How to make mastic from sugar, marshmallows or marshmallows?

It is believed that the easiest way to make mastic is from marshmallows or marshmallows, and for those who do not know what marshmallows are, these are small marshmallow candies with a viscous consistency, often produced in small packs or sold by weight in the form of worms, vampire jaws and others figurines.

Marshmallow mastic

  • Chewy soufflé (marshmallow) – 50 g;
  • Powdered sugar – 1-1.5 cups (depending on consistency);
  • Lemon juice – 1 teaspoon;

First, you will have to organize a water bath: put a pan of water on the gas, and on it a plate on which it will be convenient to place a bowl of marshmallow pieces.

Pour lemon juice over the candies and begin to heat the bowl, do not forget to stir occasionally. It is important here not to overheat, wait for the moment when it begins to melt and slightly increase in volume. When you see this, remove the bowl from the heat and, if you want to color your mastic, add or pour in the dyes.

Now mix the melted mass with ¾ cup of powder, add it little by little, knead the dough in parallel, achieve a texture so that it does not stick to your hands and becomes smooth.
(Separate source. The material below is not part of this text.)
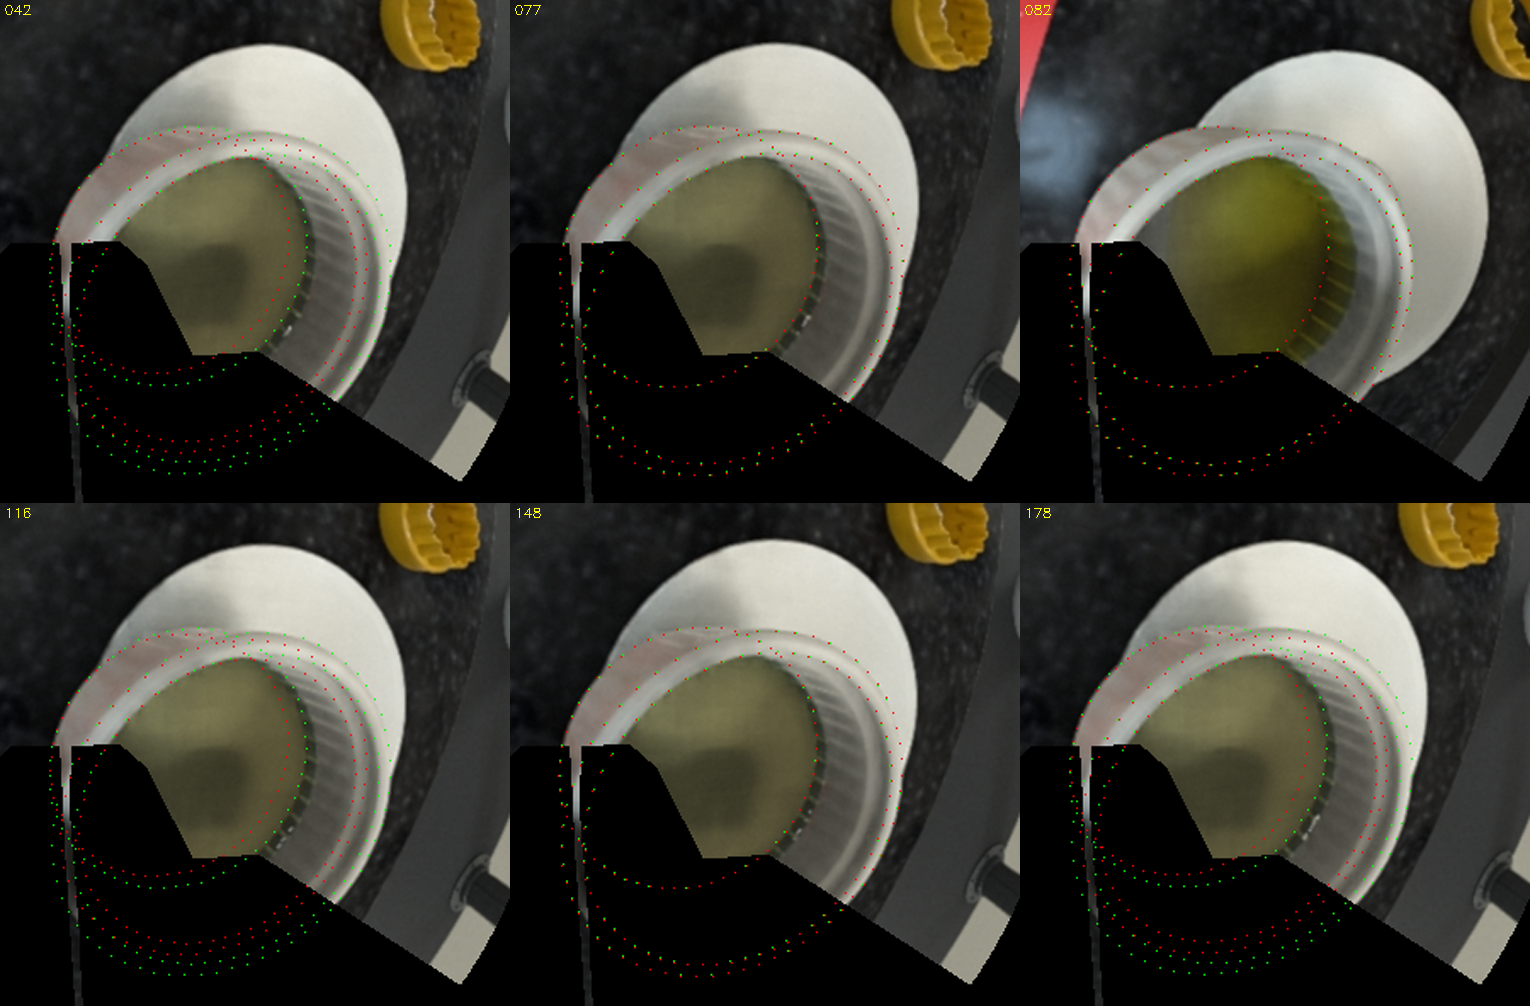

If you feel that the mastic is sticking to your hands, then add a little more powdered sugar. When everything is ready, wrap the mass tightly in cellophane and put it in the refrigerator for half an hour.

Marshmallow mastic

  • Marshmallow – 170 g;
  • Dry cream – 70-80 g;
  • Powdered sugar – 300-500 g (as much as absorbed);
  • Lemon juice – 1 tbsp. spoon;
  • Vanilla sugar.

Chop the marshmallows into small pieces, pour lemon over them and put them in the microwave for 30 seconds (replacing a steam bath).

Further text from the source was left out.